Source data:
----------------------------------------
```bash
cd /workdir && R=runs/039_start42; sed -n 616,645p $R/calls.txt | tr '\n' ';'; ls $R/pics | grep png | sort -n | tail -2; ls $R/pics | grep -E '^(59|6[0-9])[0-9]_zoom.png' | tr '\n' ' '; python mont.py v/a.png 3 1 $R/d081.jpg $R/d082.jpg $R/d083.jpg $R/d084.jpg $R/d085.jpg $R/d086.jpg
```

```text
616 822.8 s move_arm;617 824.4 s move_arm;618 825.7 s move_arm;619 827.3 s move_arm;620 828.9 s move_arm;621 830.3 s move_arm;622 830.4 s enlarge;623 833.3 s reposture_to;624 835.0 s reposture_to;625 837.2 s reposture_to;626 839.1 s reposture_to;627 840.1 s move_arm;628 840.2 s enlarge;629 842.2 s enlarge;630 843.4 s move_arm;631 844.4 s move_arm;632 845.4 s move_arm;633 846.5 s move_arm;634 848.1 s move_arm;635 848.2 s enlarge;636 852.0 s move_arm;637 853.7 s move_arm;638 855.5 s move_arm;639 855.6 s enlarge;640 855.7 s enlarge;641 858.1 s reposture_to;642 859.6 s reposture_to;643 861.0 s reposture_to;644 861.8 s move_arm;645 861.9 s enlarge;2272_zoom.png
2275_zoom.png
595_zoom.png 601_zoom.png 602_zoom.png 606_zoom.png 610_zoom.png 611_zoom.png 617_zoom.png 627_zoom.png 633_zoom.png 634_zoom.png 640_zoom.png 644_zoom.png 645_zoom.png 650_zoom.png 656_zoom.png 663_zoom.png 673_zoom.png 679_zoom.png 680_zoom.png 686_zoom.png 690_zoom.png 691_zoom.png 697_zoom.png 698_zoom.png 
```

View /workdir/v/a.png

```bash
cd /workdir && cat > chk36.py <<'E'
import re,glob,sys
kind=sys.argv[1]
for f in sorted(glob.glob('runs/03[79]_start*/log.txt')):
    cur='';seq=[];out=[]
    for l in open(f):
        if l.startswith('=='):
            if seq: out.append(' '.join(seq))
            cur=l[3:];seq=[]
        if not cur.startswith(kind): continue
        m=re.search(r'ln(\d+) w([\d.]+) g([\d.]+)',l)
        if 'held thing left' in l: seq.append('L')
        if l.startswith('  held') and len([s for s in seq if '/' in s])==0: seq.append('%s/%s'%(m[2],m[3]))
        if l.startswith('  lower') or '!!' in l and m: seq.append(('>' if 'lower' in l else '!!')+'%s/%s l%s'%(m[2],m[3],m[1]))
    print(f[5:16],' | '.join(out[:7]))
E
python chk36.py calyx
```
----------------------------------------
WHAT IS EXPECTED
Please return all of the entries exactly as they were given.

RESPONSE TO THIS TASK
```bash
cd /workdir && R=runs/039_start42; sed -n 616,645p $R/calls.txt | tr '\n' ';'; ls $R/pics | grep png | sort -n | tail -2; ls $R/pics | grep -E '^(59|6[0-9])[0-9]_zoom.png' | tr '\n' ' '; python mont.py v/a.png 3 1 $R/d081.jpg $R/d082.jpg $R/d083.jpg $R/d084.jpg $R/d085.jpg $R/d086.jpg
```

```text
616 822.8 s move_arm;617 824.4 s move_arm;618 825.7 s move_arm;619 827.3 s move_arm;620 828.9 s move_arm;621 830.3 s move_arm;622 830.4 s enlarge;623 833.3 s reposture_to;624 835.0 s reposture_to;625 837.2 s reposture_to;626 839.1 s reposture_to;627 840.1 s move_arm;628 840.2 s enlarge;629 842.2 s enlarge;630 843.4 s move_arm;631 844.4 s move_arm;632 845.4 s move_arm;633 846.5 s move_arm;634 848.1 s move_arm;635 848.2 s enlarge;636 852.0 s move_arm;637 853.7 s move_arm;638 855.5 s move_arm;639 855.6 s enlarge;640 855.7 s enlarge;641 858.1 s reposture_to;642 859.6 s reposture_to;643 861.0 s reposture_to;644 861.8 s move_arm;645 861.9 s enlarge;2272_zoom.png
2275_zoom.png
595_zoom.png 601_zoom.png 602_zoom.png 606_zoom.png 610_zoom.png 611_zoom.png 617_zoom.png 627_zoom.png 633_zoom.png 634_zoom.png 640_zoom.png 644_zoom.png 645_zoom.png 650_zoom.png 656_zoom.png 663_zoom.png 673_zoom.png 679_zoom.png 680_zoom.png 686_zoom.png 690_zoom.png 691_zoom.png 697_zoom.png 698_zoom.png 
```

View /workdir/v/a.png

```bash
cd /workdir && cat > chk36.py <<'E'
import re,glob,sys
kind=sys.argv[1]
for f in sorted(glob.glob('runs/03[79]_start*/log.txt')):
    cur='';seq=[];out=[]
    for l in open(f):
        if l.startswith('=='):
            if seq: out.append(' '.join(seq))
            cur=l[3:];seq=[]
        if not cur.startswith(kind): continue
        m=re.search(r'ln(\d+) w([\d.]+) g([\d.]+)',l)
        if 'held thing left' in l: seq.append('L')
        if l.startswith('  held') and len([s for s in seq if '/' in s])==0: seq.append('%s/%s'%(m[2],m[3]))
        if l.startswith('  lower') or '!!' in l and m: seq.append(('>' if 'lower' in l else '!!')+'%s/%s l%s'%(m[2],m[3],m[1]))
    print(f[5:16],' | '.join(out[:7]))
E
python chk36.py calyx
```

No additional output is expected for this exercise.